Jumping up the neck

Will you share exercises to fix this? Rider is a middle aged re-rider. She has a great leg, nice seat and hands but she leaps up the neck upon take-off.

Grids without stirrups or hands helps. Planting her hands helps, but when the heights go up, she makes a play for her poor horse’s ears.

Lots of bounce exercises and also having the rider ride into the jump in the two point.

Try a grab strap, or braid some coloured yarn into the mane right where she should be releasing. I do this for my students who struggle with lying on the neck and jumping ahead. For a grab strap, I use an old stirrup leather and put coloured tape on it as a visual aid.

Then, as they approach the fence I have them think about sitting up and back. I generally am saying “shoulders up” and “sit back” right up until takeoff. We work on getting a very solid forward/light seat with core engaged and weight in the heels. Then all they do is keep hips back and press into the crest.

This also helps cure the “floating” crest release and shows them how to really press into the actual crest of the neck for support. Much easier to move to an auto-release when they are ready.

Tell her to pretend there is a giant knife sticking up out of the withers. Sounds silly but it fixed me, lol.

Does her saddle fit her? Can she canter a figure 8 with a simple change without stirrups?

I am still working on correcting my tendency to jump ahead. What has helped me has been fixing saddle fit, strengthening my leg at the canter without stirrups, and concentrating on “hips back” at two point rather than hands forward.

Yep, saying “Hips back” cured me! I must think it every time, but it worked better than anything else I’ve tried.

Does anyone have any good off horse exercises for strengthening your base? I’m doing the same thing as the OP (after more than a decade of not jumping) and would love to get stronger!

Point out to her that intentionally sending her hips backwards results in her hands going forward. If she thinks of the release of being the after affect of the hips going back, it might change her mindset.

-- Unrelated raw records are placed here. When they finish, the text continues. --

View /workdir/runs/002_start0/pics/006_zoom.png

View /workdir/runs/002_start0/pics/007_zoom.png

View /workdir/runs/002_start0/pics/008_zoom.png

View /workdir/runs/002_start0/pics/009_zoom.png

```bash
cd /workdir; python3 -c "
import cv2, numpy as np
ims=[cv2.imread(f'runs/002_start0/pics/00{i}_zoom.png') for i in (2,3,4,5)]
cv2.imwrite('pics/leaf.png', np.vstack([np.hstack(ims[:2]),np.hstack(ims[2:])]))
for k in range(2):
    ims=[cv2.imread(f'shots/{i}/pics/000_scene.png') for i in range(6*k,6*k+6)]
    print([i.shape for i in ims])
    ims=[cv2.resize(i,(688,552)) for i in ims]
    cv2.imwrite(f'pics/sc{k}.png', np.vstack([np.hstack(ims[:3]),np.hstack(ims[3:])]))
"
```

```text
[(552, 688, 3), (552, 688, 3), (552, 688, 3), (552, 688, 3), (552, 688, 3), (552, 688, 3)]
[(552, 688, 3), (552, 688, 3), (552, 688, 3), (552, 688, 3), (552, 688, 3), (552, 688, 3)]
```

Maybe try the driving rein?

Hands out to the side of the horses neck like you are pushing a wheel barrow. My coach loves the driving rein, and really so do I. It forces the rider to use their leg to keep them from tipping forward, since you can’t use your hands to balance on the horses neck. Since she can’t lean on the horses neck, she may stay in the center of her saddle.

If she only does this as the fence gets bigger, it could be nerves or anxiety over the size of the fence. Perhaps work on ways of calming and focusing and not worrying over fence size?

Well as a middle aged re-rider who was used to jumping much bigger jumps when I was younger than I am now I think I was still releasing like the jump was 4’6". Somehow I got in the habit of releasing with my shoulder instead of my hand. What works for me is two point and don’t move my body. I keep my reins shorter than I naturally want and keep my hands out in front of me so really no release is necessary. Stay still! Suddenly the jumps feel small when you aren’t jumping them for your horses. ??

I cut myself slack when the jump is bigger and I’m jumping it the first time as I’ll likely revert but the I can go back to staying still.

I’m with the think “hips back” group. Denny Emerson had an interesting write-up on this somewhere recently (maybe Facebook?)

She doesn’t have a functionally great leg if shes jumping ahead. That’s usually a sign the base is weak and her weight not truly going down thru the glutes and hamstrings to the heel. Some riders manage a quiet lower leg and deep heel without really getting the weight distribution right. To the less educated eye it looks good but it’s fundamentally weak and will get them a nasty bite in the rear as the fences go up and they have a bad spot or stumble as low as 3’.

Learning to keep butt close to the tack and shoulder back until the horse closes the hip angle is hard for riders and, unfotunately, seems too sophisticated for some trainers to teach as they don’t seem to grasp the concept. Pretty is as pretty does and if pretty is not fundamentally correct and therefore strong and 100% in control? It’s not so pretty and can quickly get downright ugly.

Nothing personal intended. Just a general observation about the average level of coaching from those who lack basic understanding of fundamentals, let alone the ability to teach them to many clients who lack correct fundamentals.

OMG, I sound like GM…

small grids, working up to no reins and no stirrups.

I agree with findeight, if the issue occurs/gets worse as the fences get larger, her base of support simply isn’t strong enough for the fence height. She needs to strength her position - grids with no reins and no stirrups, lots of no stirrup two-point and transitions, etc.
For those that tend to do it out of anxiety or inexperience, I’ll take them back to small X’s and trot them in half seat, without changing their position at all over the fence. Then up to 2’ approaching in a tall 2-point without changing their position at all over the fence. The point is teaching them to wait, that they don’t need to jump for the horse, just stay with it.